Andrus and Mike, thanks for your help with this. I've now got a simple
implementation working. I've put a tar.gz of the work I've done up at
http://203.15.93.19/GenerateModelTool.tar.gz
(2.6MB, including scripts, pgsql driver and cayenne1.1M12 jar)
It's far from mature:
- Project isn't using ant yet, just a simple build script
- I want to generate the XML using jdom rather than PrintWriter :)
- I want to add command-line options to have the user set the package
for the entities
- I'd like to add support for Properties file configuration
- I'd like to write a wrapper object so that it can be launched from
java with simple configuration to a single class rather than from the
command-line
I wanted to get something working so that I could then ask the list
where to go next and that's where it's at. Would there be interest to
move this tool into the project, and if so would one of the developers
indicate how to move forwards with this?
If not then I'd like to set this up as a distinct tool administered out
of my firm or sourceforge. Does anyone have strong feelings about things
I could improve about this, or what the boundaries should be for a
well-rounded tool of this type?
Mike Kienenberger wrote:
On 4/4/06, Andrus Adamchik <[EMAIL PROTECTED]> wrote:
Everything in Cayenne can be assembled via API. So you'd go about
assembling Cayenne stack in the following order:
* create DefaultConfiguration
* add DataDomain
* add DataNode
* add DataMap (using org.objectstyle.cayenne.access.DbLoader to
create it from DB on the fly)
Also since a generic DataObject class is supported, this will even
work in Java:
http://objectstyle.org/confluence/display/CAYDOC/Generic+Persistent
+Class
Andrus, I think he's asking about how to create the xml config files.

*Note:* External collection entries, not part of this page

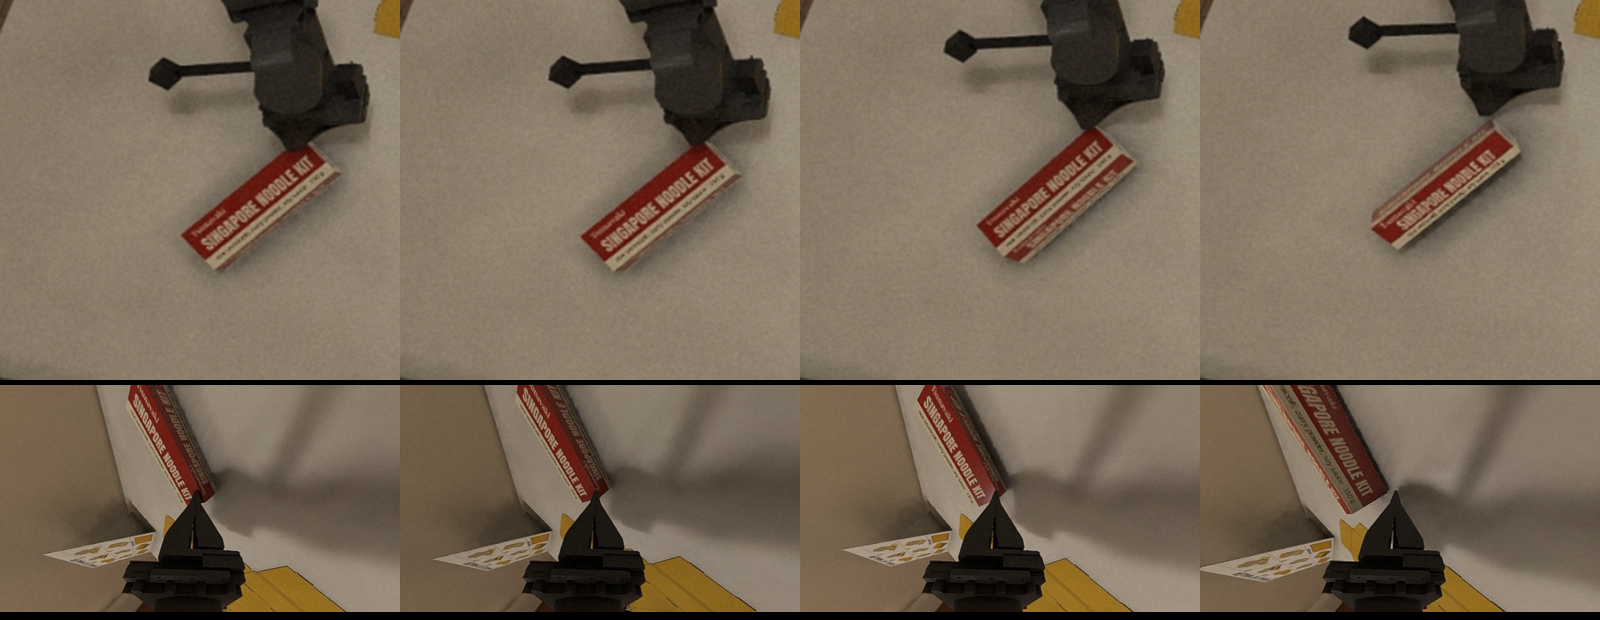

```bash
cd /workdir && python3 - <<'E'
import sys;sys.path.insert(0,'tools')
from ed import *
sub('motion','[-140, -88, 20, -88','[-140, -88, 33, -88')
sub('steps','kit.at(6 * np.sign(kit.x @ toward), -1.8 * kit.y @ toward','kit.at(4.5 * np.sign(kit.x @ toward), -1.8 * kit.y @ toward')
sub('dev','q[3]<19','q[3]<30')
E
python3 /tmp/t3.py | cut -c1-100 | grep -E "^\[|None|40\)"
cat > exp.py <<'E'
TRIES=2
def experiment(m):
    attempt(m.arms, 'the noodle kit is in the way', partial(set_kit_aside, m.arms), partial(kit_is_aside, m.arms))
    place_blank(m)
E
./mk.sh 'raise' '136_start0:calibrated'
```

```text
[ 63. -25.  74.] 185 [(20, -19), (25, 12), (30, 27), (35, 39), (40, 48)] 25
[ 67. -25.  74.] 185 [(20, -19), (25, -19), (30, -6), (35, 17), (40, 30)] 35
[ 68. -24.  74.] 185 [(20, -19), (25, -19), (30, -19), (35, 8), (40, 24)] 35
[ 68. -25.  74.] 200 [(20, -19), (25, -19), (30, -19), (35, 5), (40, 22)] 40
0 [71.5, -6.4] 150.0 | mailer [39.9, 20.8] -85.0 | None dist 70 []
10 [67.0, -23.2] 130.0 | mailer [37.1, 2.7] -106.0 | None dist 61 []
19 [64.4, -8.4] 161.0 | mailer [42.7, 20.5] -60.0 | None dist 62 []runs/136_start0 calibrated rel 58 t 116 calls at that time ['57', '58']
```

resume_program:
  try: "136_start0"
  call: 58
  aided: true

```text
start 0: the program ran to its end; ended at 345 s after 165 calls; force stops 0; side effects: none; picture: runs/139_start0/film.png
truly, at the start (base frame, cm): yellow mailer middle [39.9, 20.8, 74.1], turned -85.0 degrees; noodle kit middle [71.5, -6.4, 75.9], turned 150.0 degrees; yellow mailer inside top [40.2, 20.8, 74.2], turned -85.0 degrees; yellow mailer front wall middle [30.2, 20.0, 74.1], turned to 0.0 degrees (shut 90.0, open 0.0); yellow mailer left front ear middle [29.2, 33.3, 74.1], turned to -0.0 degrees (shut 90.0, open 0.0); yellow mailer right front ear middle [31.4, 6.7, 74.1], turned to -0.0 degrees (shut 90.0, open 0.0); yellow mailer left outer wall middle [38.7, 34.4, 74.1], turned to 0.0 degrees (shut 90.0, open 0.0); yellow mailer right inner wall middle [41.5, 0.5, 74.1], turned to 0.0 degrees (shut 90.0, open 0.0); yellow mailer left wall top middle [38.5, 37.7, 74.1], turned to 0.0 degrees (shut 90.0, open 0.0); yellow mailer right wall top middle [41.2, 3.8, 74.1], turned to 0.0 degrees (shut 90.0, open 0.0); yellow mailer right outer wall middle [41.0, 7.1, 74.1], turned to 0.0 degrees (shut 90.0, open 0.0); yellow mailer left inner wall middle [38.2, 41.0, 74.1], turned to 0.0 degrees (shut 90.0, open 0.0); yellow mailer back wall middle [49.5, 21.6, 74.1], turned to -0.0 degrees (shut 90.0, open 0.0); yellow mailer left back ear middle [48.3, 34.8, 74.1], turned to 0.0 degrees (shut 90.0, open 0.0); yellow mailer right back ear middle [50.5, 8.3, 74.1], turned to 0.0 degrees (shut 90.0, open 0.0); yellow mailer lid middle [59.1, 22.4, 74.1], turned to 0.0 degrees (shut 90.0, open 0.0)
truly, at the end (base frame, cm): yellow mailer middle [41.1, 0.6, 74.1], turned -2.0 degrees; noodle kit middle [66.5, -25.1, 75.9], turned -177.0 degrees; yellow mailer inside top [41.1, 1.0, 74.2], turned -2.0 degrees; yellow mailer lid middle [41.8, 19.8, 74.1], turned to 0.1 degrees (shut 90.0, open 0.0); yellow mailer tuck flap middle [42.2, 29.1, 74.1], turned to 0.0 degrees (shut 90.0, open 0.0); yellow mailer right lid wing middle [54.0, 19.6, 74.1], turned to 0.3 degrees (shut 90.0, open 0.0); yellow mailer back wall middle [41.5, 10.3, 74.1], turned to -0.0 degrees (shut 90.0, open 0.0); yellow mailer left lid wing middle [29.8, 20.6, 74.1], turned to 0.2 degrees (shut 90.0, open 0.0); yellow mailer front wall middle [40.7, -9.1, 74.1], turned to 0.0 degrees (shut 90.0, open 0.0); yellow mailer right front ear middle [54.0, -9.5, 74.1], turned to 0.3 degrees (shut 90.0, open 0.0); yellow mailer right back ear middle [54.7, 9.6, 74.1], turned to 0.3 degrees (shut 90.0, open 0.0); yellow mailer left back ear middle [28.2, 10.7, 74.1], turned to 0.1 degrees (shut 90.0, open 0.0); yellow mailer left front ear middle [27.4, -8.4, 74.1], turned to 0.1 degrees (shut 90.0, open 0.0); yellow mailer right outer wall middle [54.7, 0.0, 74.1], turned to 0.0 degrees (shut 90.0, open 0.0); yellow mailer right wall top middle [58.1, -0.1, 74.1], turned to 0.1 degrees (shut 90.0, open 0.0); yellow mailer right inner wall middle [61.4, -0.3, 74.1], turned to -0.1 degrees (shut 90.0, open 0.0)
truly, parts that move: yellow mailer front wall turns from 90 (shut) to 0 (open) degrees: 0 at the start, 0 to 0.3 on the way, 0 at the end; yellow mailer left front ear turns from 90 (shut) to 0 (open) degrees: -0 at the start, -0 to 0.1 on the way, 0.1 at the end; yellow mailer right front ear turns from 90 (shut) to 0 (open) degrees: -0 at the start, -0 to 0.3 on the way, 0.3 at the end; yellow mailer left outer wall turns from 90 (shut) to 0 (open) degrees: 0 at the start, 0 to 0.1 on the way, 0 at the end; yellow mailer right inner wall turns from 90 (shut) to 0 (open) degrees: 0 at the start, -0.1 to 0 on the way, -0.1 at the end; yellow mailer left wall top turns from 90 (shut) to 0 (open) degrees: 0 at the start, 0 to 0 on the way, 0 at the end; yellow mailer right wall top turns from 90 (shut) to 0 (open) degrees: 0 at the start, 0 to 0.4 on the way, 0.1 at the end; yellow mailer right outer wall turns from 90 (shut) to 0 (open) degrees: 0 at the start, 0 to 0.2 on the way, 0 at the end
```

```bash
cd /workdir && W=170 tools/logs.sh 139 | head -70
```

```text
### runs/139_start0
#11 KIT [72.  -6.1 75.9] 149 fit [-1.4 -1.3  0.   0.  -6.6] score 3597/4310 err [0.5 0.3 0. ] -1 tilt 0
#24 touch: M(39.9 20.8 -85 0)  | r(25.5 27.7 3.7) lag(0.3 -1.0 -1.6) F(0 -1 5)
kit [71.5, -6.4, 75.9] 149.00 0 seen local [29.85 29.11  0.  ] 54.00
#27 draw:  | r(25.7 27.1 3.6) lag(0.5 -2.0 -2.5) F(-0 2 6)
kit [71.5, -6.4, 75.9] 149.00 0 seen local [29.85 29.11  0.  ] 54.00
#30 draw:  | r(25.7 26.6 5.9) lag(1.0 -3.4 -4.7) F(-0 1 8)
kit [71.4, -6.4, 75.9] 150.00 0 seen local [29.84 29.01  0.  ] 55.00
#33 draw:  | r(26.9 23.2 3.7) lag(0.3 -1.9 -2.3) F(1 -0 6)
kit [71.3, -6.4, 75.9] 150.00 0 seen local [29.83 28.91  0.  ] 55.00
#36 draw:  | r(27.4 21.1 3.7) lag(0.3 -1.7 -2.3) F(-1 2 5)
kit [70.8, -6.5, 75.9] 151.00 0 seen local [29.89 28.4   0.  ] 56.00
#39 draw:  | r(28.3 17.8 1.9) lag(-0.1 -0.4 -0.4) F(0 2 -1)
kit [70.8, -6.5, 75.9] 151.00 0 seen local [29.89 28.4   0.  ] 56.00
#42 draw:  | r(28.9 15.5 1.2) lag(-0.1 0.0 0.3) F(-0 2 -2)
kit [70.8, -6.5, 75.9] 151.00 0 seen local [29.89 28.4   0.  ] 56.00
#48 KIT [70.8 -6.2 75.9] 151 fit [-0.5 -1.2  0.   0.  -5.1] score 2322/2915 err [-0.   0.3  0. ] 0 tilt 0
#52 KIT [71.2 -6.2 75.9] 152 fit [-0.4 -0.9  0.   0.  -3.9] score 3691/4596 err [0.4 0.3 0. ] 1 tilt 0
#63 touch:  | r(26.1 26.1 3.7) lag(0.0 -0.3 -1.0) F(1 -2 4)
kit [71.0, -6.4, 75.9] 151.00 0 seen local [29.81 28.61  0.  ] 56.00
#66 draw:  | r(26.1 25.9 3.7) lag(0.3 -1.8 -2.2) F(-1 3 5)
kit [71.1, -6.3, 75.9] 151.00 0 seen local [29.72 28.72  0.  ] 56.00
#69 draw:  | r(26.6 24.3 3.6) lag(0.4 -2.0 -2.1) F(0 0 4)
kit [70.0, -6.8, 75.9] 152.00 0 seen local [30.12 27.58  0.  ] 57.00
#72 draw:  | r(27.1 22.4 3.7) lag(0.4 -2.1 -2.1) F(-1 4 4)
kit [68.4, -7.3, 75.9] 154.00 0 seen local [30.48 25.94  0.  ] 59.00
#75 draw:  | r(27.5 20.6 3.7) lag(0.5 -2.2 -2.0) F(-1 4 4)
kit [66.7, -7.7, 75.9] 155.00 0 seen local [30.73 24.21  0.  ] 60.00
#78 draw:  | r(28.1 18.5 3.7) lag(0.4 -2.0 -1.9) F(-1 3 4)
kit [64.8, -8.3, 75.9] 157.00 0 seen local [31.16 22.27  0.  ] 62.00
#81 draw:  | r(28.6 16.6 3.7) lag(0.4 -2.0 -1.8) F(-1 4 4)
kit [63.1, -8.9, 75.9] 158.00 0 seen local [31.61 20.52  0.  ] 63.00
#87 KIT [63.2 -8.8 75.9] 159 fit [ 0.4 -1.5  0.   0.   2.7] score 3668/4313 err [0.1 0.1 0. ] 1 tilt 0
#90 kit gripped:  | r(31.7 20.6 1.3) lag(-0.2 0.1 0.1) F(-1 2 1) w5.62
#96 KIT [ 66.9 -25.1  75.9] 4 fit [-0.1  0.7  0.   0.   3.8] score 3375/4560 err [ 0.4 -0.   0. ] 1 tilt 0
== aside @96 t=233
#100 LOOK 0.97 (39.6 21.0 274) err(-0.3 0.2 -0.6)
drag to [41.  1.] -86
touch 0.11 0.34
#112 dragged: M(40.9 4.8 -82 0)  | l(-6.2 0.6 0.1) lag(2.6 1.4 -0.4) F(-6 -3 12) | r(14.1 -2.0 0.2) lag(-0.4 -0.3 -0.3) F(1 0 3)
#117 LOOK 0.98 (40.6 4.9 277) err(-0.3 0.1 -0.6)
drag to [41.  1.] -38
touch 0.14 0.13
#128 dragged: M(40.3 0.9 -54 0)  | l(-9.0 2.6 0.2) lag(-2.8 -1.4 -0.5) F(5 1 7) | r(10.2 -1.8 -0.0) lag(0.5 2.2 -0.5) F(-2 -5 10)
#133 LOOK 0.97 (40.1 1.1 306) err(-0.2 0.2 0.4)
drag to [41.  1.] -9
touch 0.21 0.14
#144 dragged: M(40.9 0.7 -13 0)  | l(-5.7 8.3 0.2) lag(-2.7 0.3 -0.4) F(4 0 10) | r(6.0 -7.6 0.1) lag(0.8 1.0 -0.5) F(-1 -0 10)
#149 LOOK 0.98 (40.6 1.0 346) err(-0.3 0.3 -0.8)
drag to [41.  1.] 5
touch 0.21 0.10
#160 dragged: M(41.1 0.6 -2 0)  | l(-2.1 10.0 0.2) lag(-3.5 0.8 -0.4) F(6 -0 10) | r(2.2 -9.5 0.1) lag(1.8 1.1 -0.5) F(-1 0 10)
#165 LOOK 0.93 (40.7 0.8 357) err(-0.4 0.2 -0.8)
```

So he'd need to do everything above, and then call some kind of xml
writer (probably a class in modeler.jar) to save it all back out as
xml. He'd probably also want to do the "sync to ObjEntity" stuff as
well to create the ObjEntities.
Craig, I don't know how "straightforward" it would be, but the modeler
project should contain everything you need. You'd just call the java
"work" methods directly instead of going through the swing callbacks.